Le père du journaliste Sampiring sur le conflit entre son fils et le gouverneur de Labé : « j’ai connu des bons et des mauvais policiers »

 Elhadj Ibrahima Sampiring Diallo,  professeur à la retraite et ancien maire de Labé
Elhadj Ibrahima Sampiring Diallo, professeur à la retraite et ancien maire de Labé

Le différend qui oppose le gouverneur de la Région Administrative (RA) de Labé, Elhadj Madifing Diané à l’ancien correspondant régional de l’AGP, Idrissa Sampiring Diallo vient de prendre une autre dimension sociale.
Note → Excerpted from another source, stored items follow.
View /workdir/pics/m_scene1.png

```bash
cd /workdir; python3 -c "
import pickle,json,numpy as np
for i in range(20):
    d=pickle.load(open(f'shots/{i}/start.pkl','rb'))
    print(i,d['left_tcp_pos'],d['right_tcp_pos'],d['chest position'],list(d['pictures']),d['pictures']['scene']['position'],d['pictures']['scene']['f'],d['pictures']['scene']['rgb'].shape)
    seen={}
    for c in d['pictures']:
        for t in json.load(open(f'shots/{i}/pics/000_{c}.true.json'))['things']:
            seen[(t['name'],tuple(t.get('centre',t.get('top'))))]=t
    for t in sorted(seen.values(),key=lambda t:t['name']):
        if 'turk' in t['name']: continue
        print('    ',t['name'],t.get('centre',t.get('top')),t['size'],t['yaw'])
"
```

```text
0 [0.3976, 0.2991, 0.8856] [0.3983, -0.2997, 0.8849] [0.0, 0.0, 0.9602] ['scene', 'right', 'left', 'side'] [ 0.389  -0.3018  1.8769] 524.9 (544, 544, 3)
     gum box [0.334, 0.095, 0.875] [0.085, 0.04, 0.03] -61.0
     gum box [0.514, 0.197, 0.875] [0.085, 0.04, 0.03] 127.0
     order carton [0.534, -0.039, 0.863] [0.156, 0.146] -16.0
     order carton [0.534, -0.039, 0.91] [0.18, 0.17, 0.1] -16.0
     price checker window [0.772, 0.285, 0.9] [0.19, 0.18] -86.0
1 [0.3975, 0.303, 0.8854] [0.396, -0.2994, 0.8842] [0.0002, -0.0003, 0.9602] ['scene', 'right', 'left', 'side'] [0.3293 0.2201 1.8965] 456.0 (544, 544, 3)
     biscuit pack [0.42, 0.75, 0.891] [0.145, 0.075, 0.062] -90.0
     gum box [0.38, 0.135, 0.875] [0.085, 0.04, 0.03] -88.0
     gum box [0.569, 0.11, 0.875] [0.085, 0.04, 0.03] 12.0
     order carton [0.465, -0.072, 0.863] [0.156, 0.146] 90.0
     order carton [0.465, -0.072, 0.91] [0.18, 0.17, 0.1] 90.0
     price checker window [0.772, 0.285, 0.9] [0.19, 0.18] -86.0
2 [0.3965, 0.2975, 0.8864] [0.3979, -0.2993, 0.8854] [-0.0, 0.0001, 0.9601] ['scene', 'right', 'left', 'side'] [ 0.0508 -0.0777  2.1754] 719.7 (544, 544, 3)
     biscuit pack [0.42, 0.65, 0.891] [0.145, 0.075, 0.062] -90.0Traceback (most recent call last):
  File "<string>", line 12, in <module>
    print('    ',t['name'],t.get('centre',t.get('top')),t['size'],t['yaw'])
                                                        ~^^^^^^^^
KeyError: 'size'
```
Le doyen Elhadj Ibrahima Sampiring Diallo, père du journaliste Idrissa Sampiring Diallo a réagi face « aux menaces et aux propos malveillants proférées contre son fils » sur les antennes des radios locales : BTA FM, GPP FM et Espace FM.

Aujourd’hui, la famille de notre confrère se sent offensée moralement par les propos du gouverneur. Son père se déclare très déçu de l’attitude de son « ami » Madifing Diané. Elhadj Ibrahima Sampiring Diallo, ancien maire de Labé et professeur à la retraite le fait savoir à travers une longue lettre qu’il nous a fait parvenir.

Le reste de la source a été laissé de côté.